Stop us if you've heard this one before. Aliens have landed on Earth and they have not come in peace. While most of the world's population has been killed, a ragtag group of survivors stage a resistance.
This is not a new idea to TV. We've seen V's Fifth Column and the U.S. government in The Event take a stand against threatening extraterrestrials, so what makes TNT's Falling Skies, which premieres on Sunday at 9/8c, different? "We haven't been canceled yet," star Noah Wyle deadpans.
Be that as it may, the show's cast and producers offered five real reasons why they think Falling Skies (produced by some guy named Steven Spielberg) could work better — and last longer — than more recent stabs at the genre.
Beware: Some of their answers might still seem, well, a little familiar.
1. It's all about family, says Moon Bloodgood: While many of the characters see their loved ones perish in the alien invasion that takes place six months prior to when the series begins, Tom Mason (Wyle), a former history professor, finds himself alone caring for his remaining two sons (another son has been taken by the aliens, but more on that later). "It's about people, and it's more about this family, and the people around this family, than it is about the aliens," says Bloodgood, who plays Anne Glass, a pediatrician who's also lost her only child (Sounds like Stargate Universe, no?). "That human element of it is very much the primary story. I think we do a good job of having a marriage of science-fiction and human drama."

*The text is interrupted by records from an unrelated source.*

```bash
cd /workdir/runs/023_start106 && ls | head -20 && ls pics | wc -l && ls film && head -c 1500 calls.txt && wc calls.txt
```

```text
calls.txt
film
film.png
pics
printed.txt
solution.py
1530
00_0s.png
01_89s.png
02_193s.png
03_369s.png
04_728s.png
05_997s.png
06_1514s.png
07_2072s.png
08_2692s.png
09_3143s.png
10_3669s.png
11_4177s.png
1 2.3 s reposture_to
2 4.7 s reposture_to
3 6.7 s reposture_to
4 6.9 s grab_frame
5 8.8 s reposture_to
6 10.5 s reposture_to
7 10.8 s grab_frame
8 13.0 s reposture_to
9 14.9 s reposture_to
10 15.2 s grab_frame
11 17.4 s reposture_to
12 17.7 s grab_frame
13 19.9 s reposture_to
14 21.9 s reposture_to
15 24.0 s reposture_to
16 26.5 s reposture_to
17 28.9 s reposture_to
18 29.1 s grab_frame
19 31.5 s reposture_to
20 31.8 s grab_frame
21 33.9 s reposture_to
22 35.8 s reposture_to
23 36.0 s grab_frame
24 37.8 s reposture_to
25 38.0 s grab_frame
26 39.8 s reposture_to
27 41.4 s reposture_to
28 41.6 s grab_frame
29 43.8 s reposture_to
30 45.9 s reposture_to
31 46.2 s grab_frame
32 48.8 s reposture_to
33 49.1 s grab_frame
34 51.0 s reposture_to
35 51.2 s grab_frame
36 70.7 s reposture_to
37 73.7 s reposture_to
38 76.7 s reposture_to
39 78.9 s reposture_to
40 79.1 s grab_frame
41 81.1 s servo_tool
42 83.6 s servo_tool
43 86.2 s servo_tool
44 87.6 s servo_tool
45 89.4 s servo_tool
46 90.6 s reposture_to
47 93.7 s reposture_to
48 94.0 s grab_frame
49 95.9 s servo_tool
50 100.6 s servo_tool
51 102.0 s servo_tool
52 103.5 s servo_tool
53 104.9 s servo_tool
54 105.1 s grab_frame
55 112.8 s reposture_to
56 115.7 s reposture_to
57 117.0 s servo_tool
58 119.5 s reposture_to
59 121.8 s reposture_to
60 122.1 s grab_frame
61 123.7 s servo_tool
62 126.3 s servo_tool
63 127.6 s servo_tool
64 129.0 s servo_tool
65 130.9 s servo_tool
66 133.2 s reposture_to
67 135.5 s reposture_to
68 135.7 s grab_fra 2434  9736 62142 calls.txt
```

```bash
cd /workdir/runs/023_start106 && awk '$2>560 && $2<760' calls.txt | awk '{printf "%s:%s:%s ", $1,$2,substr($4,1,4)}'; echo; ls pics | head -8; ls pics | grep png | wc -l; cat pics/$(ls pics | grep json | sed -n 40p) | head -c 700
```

2. The aliens are using the children. Tom's middle son, Ben (Connor Jessup), has been kidnapped by aliens and implanted with a mind-controlling harness. And although Tom's youngest son, 8-year-old Matt (Maxim Knight), is far too little to join in on the fight, Tom's eldest son, Hal (Drew Roy), has taken up arms against the aliens alongside his father. His sole mission is not to help the resistance group survive, but rather to rescue his brother. "He's my middle brother," Roy says. "[He's] a bit of a geek and I've picked on him a lot, but now that the aliens have gotten him, you can't pick on my brother. I can, but the aliens can't. So, [Hal is] arming himself to handle business."
3. The humans aren't just fighting aliens, reveals Jessy Schram: When faced with the extermination of your race, some people will do anything to survive. "It comes down to who you become and how you can survive amongst your fellow people," says Schram, who plays young resistance fighter Karen. "Yeah, you're hiding from aliens, but it's more about who you can trust, and what happens when one person turns against the group." Much of the human-on-human violence is caused by a new group of fighters — led by Collin Cunningham's John Pope — who use unorthodox methods to gain power.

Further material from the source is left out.